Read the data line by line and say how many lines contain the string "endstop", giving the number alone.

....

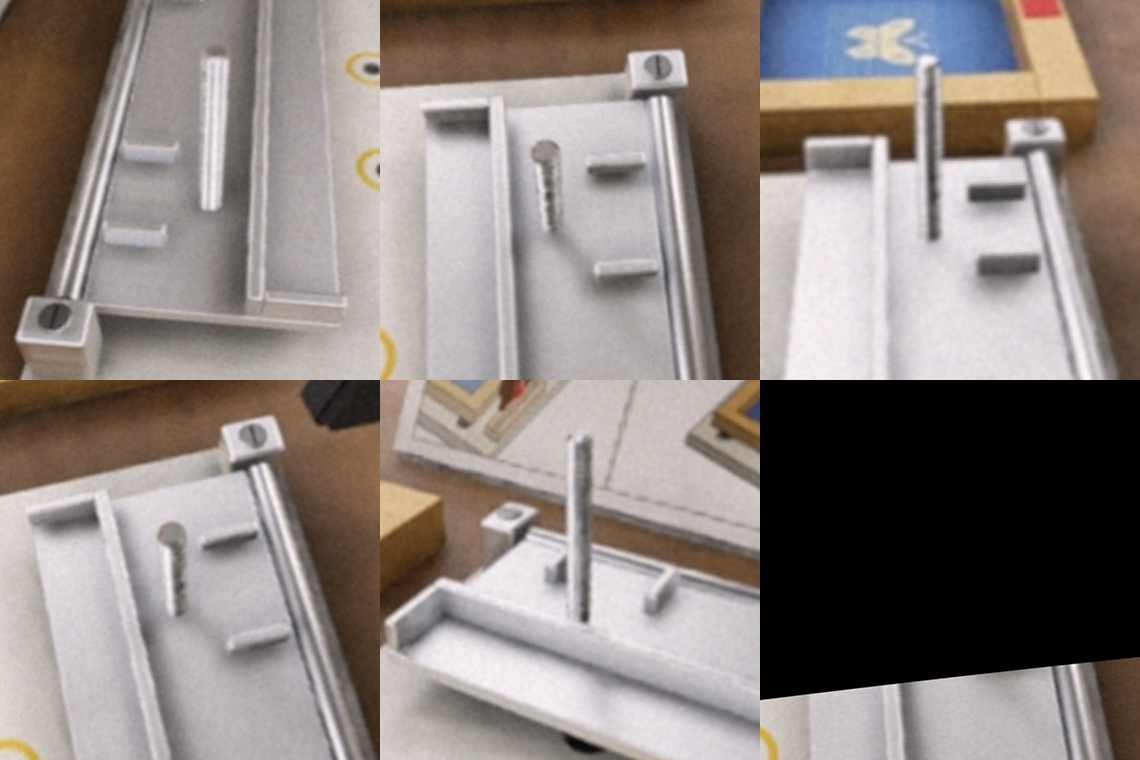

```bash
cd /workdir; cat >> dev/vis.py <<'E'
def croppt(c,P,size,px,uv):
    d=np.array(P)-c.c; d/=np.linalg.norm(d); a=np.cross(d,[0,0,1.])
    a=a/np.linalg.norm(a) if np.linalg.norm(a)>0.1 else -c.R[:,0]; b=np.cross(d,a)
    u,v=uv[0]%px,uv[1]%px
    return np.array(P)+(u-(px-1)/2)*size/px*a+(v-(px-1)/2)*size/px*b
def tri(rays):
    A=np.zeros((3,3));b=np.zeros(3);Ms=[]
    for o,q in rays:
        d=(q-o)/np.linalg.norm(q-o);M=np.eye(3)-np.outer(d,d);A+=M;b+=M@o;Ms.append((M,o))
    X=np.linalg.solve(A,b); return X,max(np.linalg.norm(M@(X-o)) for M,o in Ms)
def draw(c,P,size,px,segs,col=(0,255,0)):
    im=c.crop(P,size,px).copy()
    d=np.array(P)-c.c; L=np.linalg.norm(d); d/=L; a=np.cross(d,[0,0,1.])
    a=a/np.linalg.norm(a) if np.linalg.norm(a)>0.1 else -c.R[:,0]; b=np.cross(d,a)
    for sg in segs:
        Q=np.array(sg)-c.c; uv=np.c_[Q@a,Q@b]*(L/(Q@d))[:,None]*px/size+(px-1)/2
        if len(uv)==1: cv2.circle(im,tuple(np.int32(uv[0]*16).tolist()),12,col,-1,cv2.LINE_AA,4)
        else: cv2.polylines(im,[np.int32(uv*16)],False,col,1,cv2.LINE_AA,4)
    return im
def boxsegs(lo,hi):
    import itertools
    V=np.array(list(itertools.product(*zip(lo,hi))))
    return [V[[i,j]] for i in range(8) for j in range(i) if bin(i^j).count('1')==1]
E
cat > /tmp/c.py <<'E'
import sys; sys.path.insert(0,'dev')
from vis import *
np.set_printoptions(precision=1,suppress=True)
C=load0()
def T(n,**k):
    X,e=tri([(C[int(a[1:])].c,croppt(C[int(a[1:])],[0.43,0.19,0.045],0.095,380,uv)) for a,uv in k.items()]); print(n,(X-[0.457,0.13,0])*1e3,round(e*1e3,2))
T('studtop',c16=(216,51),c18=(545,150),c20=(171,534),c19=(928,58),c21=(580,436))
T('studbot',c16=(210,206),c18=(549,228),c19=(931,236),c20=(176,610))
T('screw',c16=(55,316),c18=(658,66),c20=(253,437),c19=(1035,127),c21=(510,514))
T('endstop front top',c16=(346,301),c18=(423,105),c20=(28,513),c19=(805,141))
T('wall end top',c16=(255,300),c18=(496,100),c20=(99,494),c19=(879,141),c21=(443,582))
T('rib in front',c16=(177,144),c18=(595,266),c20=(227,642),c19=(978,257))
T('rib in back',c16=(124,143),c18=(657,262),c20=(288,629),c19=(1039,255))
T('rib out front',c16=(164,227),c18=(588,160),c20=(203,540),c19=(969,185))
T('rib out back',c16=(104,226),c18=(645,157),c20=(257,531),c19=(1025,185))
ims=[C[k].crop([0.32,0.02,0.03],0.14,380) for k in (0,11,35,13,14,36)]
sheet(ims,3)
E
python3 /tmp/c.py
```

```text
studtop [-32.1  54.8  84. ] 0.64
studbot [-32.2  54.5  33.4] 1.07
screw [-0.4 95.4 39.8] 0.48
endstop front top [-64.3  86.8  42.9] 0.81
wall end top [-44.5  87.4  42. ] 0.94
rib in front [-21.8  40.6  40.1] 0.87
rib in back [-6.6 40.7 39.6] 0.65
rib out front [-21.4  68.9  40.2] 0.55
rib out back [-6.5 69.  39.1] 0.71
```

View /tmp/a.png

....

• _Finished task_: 2